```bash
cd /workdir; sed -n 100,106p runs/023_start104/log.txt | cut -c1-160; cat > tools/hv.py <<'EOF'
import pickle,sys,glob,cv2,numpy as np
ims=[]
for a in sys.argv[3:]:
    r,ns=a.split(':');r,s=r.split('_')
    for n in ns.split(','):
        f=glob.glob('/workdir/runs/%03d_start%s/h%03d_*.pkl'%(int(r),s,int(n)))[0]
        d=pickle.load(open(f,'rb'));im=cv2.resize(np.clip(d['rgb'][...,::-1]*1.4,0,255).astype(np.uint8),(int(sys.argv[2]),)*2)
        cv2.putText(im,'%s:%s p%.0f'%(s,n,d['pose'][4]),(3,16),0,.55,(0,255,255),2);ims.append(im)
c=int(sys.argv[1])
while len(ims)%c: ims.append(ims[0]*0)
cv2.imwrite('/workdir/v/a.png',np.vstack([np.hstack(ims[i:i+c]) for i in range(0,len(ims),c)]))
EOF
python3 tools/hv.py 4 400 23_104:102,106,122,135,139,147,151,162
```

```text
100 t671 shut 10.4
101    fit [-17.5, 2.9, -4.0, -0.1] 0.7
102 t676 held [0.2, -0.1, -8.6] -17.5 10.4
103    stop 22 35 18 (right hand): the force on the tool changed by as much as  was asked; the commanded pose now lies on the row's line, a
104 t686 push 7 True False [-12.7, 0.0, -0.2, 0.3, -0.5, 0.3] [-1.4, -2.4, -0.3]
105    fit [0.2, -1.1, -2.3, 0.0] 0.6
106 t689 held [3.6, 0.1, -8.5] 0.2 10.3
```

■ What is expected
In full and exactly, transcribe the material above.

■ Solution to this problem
```bash
cd /workdir; sed -n 100,106p runs/023_start104/log.txt | cut -c1-160; cat > tools/hv.py <<'EOF'
import pickle,sys,glob,cv2,numpy as np
ims=[]
for a in sys.argv[3:]:
    r,ns=a.split(':');r,s=r.split('_')
    for n in ns.split(','):
        f=glob.glob('/workdir/runs/%03d_start%s/h%03d_*.pkl'%(int(r),s,int(n)))[0]
        d=pickle.load(open(f,'rb'));im=cv2.resize(np.clip(d['rgb'][...,::-1]*1.4,0,255).astype(np.uint8),(int(sys.argv[2]),)*2)
        cv2.putText(im,'%s:%s p%.0f'%(s,n,d['pose'][4]),(3,16),0,.55,(0,255,255),2);ims.append(im)
c=int(sys.argv[1])
while len(ims)%c: ims.append(ims[0]*0)
cv2.imwrite('/workdir/v/a.png',np.vstack([np.hstack(ims[i:i+c]) for i in range(0,len(ims),c)]))
EOF
python3 tools/hv.py 4 400 23_104:102,106,122,135,139,147,151,162
```

```text
100 t671 shut 10.4
101    fit [-17.5, 2.9, -4.0, -0.1] 0.7
102 t676 held [0.2, -0.1, -8.6] -17.5 10.4
103    stop 22 35 18 (right hand): the force on the tool changed by as much as  was asked; the commanded pose now lies on the row's line, a
104 t686 push 7 True False [-12.7, 0.0, -0.2, 0.3, -0.5, 0.3] [-1.4, -2.4, -0.3]
105    fit [0.2, -1.1, -2.3, 0.0] 0.6
106 t689 held [3.6, 0.1, -8.5] 0.2 10.3
```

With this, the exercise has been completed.